SPEAKER_08:I was in a cell with a broken window. It was a big window with bars exposed to the elements all year long. Wind blowing straight in there. We had to put cardboard up, then they'd confiscate the cardboard, they'd yell at us, floor would get all wet. It was nonstop.
SPEAKER_27:Staff and inmates' suicides have also surged, a heartbreaking outcome as a result of deficient health and wellness support and chronic staffing shortages. Internal affairs has a large backlog. Misconduct cases have festered poisoning trust and morale amongst our staff.
SPEAKER_08:The prison I was at had a captain that came from FCI Thompson. Thompson was a federal penitentiary that got shut down because in one calendar year they had like 30 or 40 deaths. What? And then when they investigate them, these were all happening in the wreckyard. Why were they happening in the wreckyard? Because the guards were doing cage fighting matches.
SPEAKER_11:Oh my gosh.
SPEAKER_08:It was fight club. They were taking bets. So I was in a transfer center in Oklahoma with a bunch of people that were being shipped out of Thompson and they were telling me all about it. What really got it was they found a gun in an inmate cell. Oh, and that was all right, we're done. So they converted it to a low, and they do it when they do that, they kind of have a process to revamp the camp and get everybody separated out and redo it. But the captain came from there with allegations of heading these fight clubs, and he was the captain in my prison. And he was an asshole. He was horrible. Nobody liked him. He was a horrible person, a horrible human being. Okay. And then my uh the unit team manager who was in charge of us also came from there.
SPEAKER_09:Okay.
SPEAKER_08:And where do you think all the complaints went? Her desk. And the round filing cabinet she had next to her desk. Okay. She was my unit manager, the one that was in charge of telling me when I could or couldn't go home and what halfway house I got and all that kind of stuff. They were under investigation, allegedly. She also came from another facility where she had a complaint about all the backlog of complaints that are made that she wasn't processing through the system. Um, I could go on and on about anecdotes that I saw from her of just blatantly illegal activity, like reselling contraband to inmates, you know, confiscating stamps. You're not supposed to have loose stamps, you know, because that's our money, and they try to hack, but it happens. Well, you know, if they want to target you, they'll confiscate your scamps. Well, then when an inmate would come in and they were like, Oh, I need stamps, like, well, you can buy them for me. And there's a whole bunch of loose stamps I've confiscated.
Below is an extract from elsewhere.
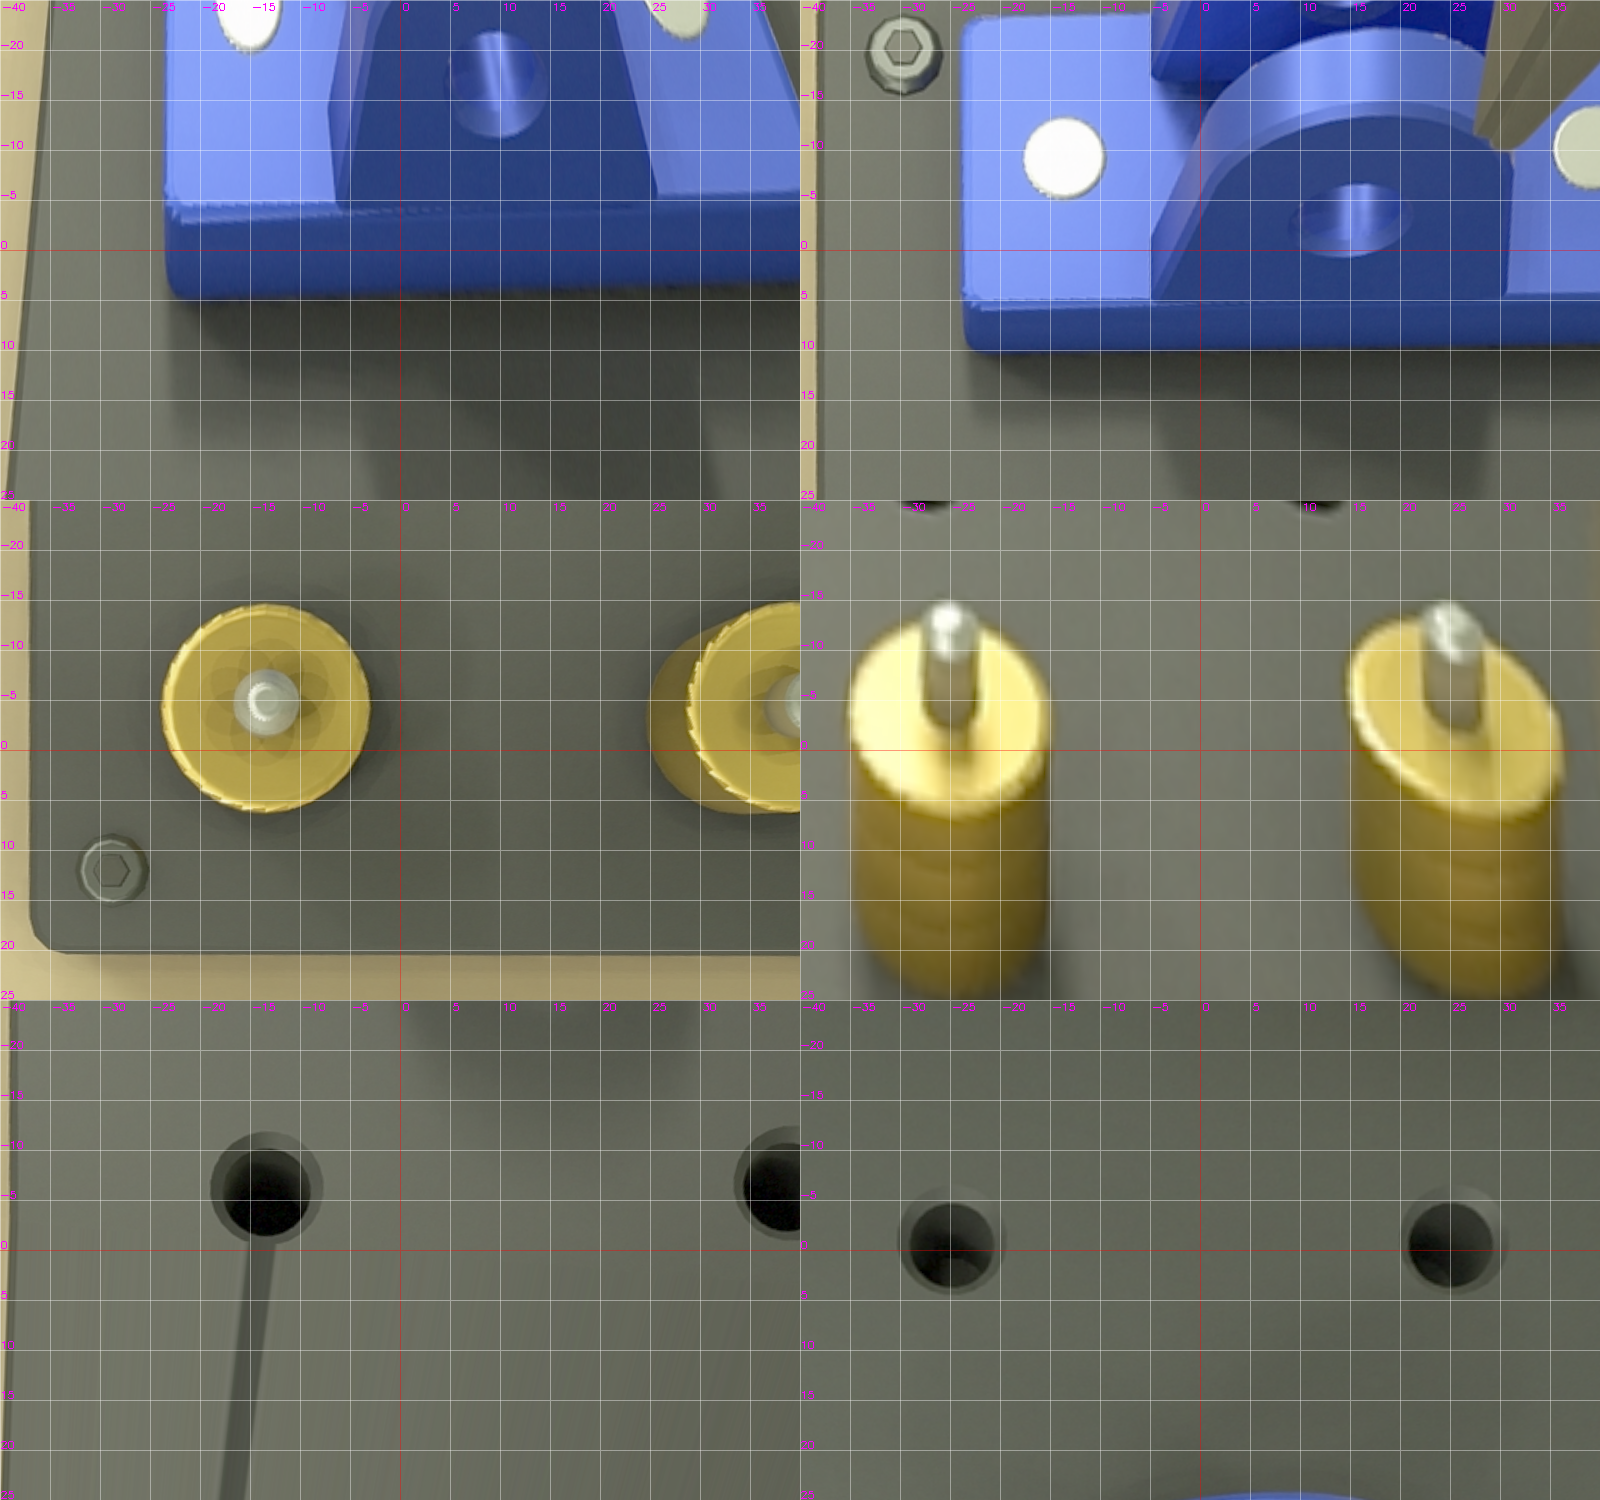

SPEAKER_09:She's like, Okay.
SPEAKER_08:I mean, it's the little things, right? When you do something little like that, what else is being done?
SPEAKER_27:First step act. The first step act was sabotaged by the Biden's DOJ and VOP. They have mismanaged millions meant for FSA implementation, building a time credit calculator that has never worked right, and FSA programming required by the law never materialized. Instead, they hired an outside contractor that blocked every outside program submitted by some of the most impactful faith-based organizations. They only approved internal BLP classes, and despite spending hundreds of millions of dollars, the BLP still only added 100 halfway house beds in six years.
SPEAKER_08:$100 million for 100 halfway house beds. Okay. This all these things he's talking about, FSA, the calculator. I should have been getting out in 2026 at the latest 2027, but I could not get my case manager to acknowledge that. 2030 is your release date. Yeah, but I'm earning time. If you calculate it, can I get an idea like 26, 27? Nope, 2030. You have to earn the time. Okay, well, there's some programs I can take, like I could get into an RDAP program and other things, and that would cut a year. Oh no, you can't get into those programs until you're basically ready to go out the door. Then we put you in the program so you don't get a year off your sentence. The whole thing was like messed up. In fact, I had endless conversations with an accountant who was in there for tax evasion, who had a finance master's in finance, so he could do math in his head like crazy. And he figured out his first stepback benefits, and he had a year-in-a-day sentence, which means you're supposed to go home after like four months. Well, they held him until he served his full year and then sent him to a halfway house after his sentence. And then he got to the halfway house, and they're like, oh, well, we have to keep it for 30 days. He'd be like, I'm beyond a year. It's the process. There was another J Sixer who qualified for FSA at a release date into a halfway house, and there was a drug program he was supposed to take that they didn't tell him about, and he missed the class. They auto-enrolled him. Again, did I mention they didn't tell him about it? They auto-enrolled him. He missed the class, and they took away his halfway house and told him he had another year to serve. Oh and he had to get a congressman involved and all this stuff. And when it ultimately came down, a sympathetic counselor printed off an email for him, said, You don't know where you got this. Call your people, let them know about this email. The jail had conspired to keep him there by basically denying him his rights because they didn't inform him of this class and writing like they're supposed to do his signature wasn't on the side. Just so they could have a body and a bed. You're in a cell. What do you put? What do you get out of a cell? I don't know, like a battery cell. And what does a cell do? It creates energy. And how much how much do they make per bed in the BOP?$4,800 a month plus whatever you're programming for. We had one guard to 150 inmates on my block.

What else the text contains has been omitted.